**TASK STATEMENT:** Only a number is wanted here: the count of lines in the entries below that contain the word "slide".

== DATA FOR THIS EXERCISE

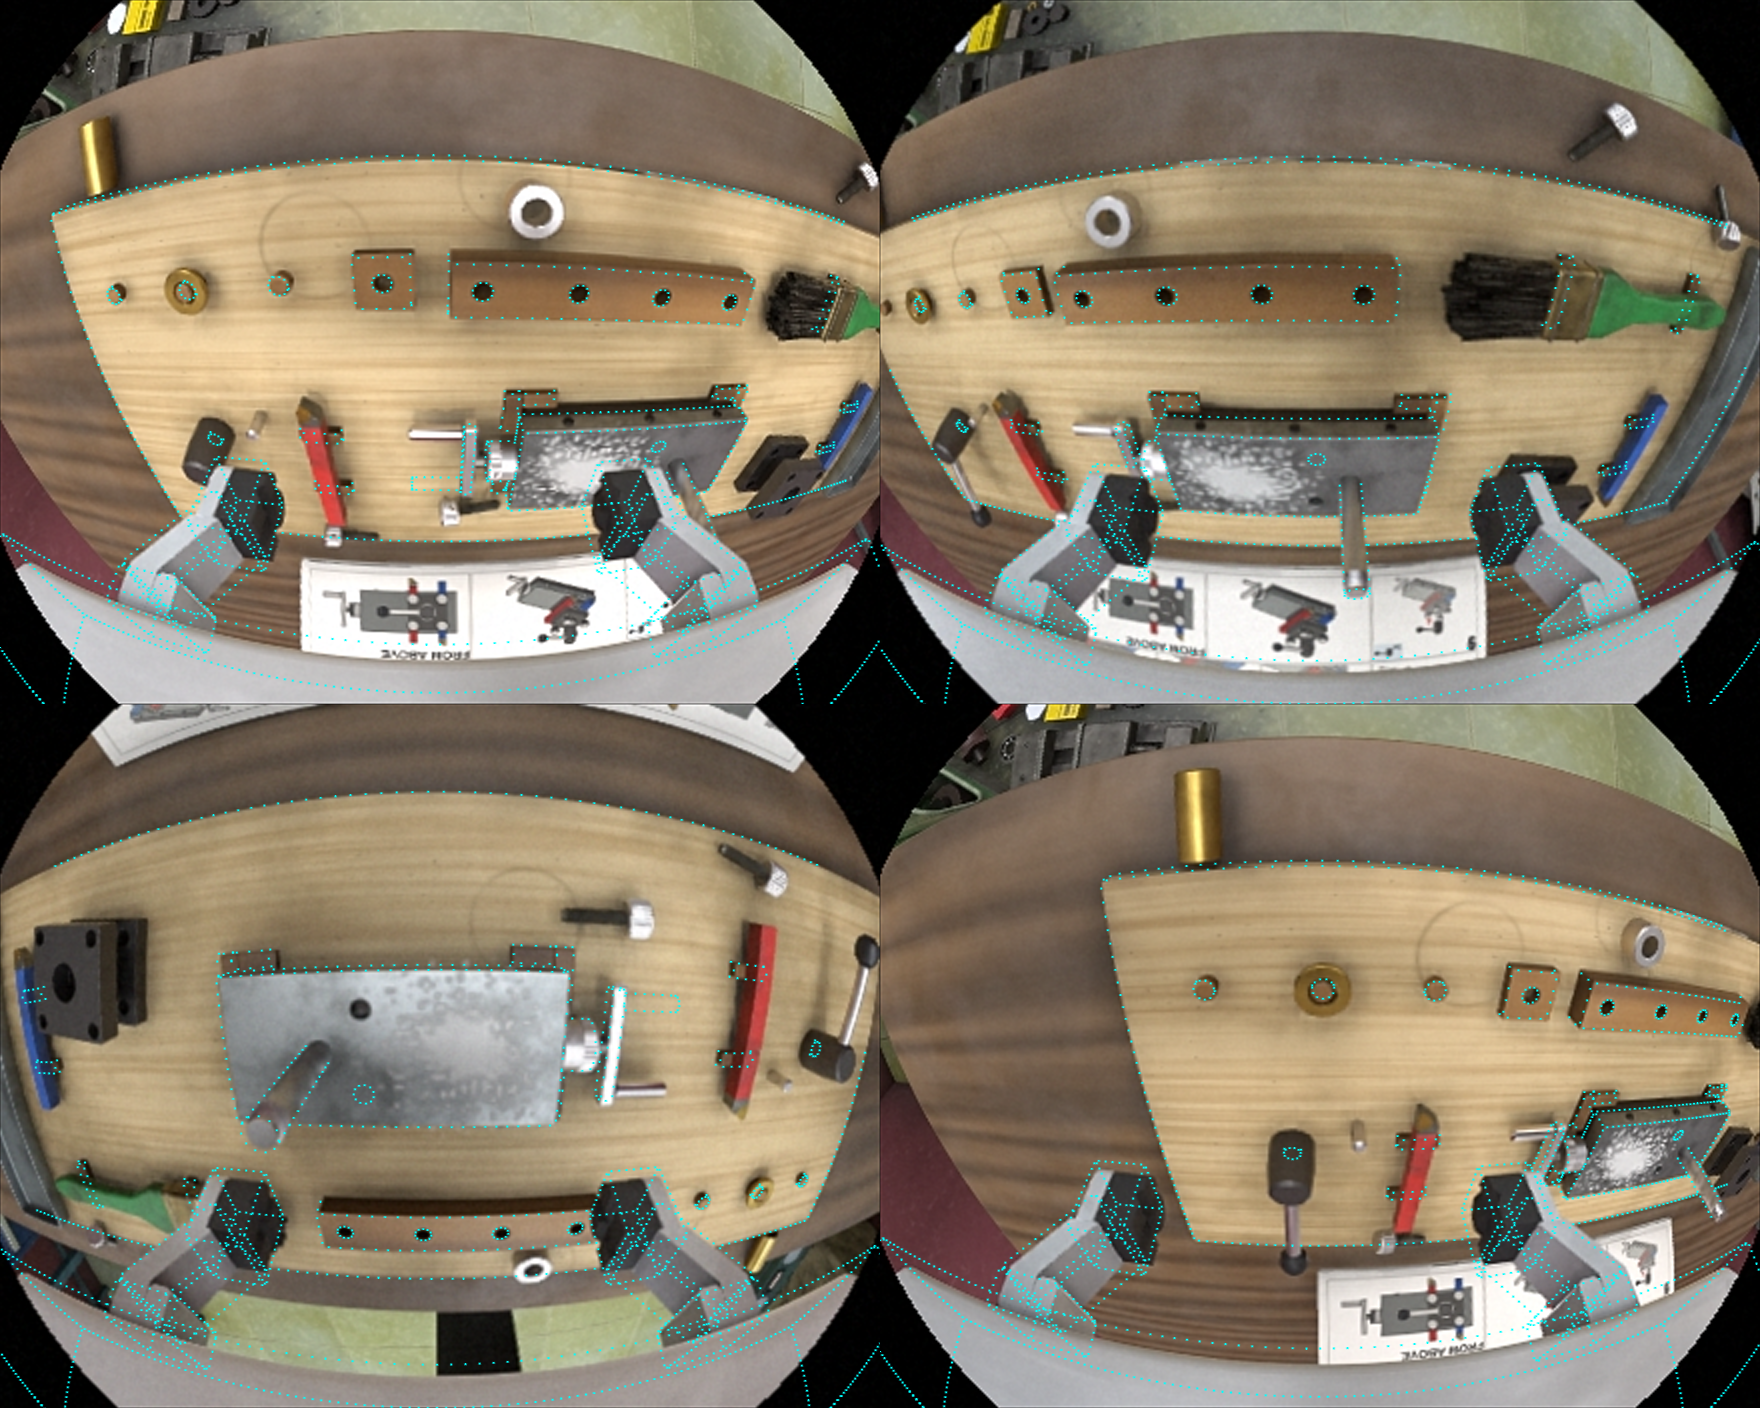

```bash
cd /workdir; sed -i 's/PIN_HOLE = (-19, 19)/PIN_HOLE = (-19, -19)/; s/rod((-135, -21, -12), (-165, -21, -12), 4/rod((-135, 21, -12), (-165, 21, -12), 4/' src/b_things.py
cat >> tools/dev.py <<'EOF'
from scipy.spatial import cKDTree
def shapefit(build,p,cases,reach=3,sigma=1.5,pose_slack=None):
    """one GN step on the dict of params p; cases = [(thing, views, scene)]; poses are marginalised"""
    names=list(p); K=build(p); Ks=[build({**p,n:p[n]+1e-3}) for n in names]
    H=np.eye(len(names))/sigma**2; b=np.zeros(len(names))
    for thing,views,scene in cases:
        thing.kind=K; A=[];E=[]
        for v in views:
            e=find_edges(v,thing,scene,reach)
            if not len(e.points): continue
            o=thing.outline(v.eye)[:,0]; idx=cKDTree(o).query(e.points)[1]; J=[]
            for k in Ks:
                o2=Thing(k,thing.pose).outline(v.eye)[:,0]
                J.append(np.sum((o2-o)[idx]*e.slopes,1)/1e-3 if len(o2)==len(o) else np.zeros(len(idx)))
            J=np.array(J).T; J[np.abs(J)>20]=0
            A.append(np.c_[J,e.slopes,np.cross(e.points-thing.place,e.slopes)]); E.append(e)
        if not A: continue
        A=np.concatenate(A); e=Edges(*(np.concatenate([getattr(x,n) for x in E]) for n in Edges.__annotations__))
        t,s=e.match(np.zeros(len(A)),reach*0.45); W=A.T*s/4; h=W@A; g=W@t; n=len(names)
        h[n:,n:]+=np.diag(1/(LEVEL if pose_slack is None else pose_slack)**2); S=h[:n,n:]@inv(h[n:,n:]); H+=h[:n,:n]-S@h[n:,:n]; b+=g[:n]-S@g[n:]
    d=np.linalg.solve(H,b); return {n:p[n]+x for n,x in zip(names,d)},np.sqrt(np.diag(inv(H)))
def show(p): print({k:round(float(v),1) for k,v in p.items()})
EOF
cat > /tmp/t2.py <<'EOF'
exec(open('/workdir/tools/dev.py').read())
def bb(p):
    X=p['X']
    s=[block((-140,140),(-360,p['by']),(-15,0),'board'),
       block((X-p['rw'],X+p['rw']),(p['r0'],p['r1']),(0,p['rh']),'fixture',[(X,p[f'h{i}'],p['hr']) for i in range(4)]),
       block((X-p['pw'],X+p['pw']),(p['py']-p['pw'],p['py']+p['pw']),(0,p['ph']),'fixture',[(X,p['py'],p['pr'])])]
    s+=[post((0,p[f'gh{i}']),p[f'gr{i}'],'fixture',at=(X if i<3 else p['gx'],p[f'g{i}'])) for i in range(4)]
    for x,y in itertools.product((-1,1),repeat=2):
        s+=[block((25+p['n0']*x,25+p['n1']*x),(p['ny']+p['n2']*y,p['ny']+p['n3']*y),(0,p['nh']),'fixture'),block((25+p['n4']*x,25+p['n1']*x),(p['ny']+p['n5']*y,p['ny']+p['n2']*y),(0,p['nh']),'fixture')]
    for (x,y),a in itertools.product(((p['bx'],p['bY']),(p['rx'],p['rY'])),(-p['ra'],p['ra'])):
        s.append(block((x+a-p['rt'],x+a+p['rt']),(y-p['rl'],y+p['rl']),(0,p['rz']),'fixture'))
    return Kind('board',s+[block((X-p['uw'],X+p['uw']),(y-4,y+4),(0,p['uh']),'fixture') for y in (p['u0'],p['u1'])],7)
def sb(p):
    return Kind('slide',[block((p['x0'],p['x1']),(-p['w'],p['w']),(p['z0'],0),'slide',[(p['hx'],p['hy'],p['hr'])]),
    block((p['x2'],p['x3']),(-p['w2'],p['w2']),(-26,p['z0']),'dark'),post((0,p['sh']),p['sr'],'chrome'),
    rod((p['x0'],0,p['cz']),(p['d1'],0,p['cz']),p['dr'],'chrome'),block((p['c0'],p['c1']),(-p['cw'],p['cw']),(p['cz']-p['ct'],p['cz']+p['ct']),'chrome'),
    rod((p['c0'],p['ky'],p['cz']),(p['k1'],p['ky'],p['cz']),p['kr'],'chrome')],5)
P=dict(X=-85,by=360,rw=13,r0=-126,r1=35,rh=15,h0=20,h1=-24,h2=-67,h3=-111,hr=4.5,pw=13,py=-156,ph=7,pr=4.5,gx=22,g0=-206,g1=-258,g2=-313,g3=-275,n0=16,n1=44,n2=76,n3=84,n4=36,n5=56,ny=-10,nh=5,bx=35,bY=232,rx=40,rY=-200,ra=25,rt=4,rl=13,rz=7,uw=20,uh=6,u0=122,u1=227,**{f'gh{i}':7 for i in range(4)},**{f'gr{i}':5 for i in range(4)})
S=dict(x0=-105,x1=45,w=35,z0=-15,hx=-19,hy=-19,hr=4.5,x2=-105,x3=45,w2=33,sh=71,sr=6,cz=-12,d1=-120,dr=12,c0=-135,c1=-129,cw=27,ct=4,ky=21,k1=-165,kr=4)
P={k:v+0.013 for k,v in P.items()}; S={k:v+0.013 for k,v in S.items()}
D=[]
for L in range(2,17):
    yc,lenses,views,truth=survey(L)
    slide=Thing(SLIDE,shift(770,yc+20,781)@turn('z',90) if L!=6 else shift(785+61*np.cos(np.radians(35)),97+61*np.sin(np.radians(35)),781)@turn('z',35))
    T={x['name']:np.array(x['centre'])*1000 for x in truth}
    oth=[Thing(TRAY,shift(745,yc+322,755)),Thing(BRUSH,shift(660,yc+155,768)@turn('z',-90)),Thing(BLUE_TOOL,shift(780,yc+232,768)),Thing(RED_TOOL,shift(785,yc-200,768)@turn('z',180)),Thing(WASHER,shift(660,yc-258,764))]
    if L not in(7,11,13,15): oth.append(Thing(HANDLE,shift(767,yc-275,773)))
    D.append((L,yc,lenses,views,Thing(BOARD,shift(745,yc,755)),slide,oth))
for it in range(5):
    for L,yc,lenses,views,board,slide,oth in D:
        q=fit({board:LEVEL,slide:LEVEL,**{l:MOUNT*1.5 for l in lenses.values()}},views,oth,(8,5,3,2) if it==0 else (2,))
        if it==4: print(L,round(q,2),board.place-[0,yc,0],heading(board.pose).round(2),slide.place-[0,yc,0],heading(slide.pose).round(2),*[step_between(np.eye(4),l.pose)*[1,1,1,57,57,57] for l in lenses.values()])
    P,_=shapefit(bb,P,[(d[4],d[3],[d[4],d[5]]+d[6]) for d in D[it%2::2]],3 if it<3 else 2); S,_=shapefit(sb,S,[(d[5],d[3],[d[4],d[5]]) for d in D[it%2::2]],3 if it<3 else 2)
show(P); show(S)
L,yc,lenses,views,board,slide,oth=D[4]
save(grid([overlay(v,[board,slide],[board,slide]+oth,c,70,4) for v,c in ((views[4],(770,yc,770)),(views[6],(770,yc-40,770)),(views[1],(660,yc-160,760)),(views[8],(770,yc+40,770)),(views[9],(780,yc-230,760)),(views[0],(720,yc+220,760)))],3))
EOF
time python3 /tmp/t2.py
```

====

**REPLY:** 8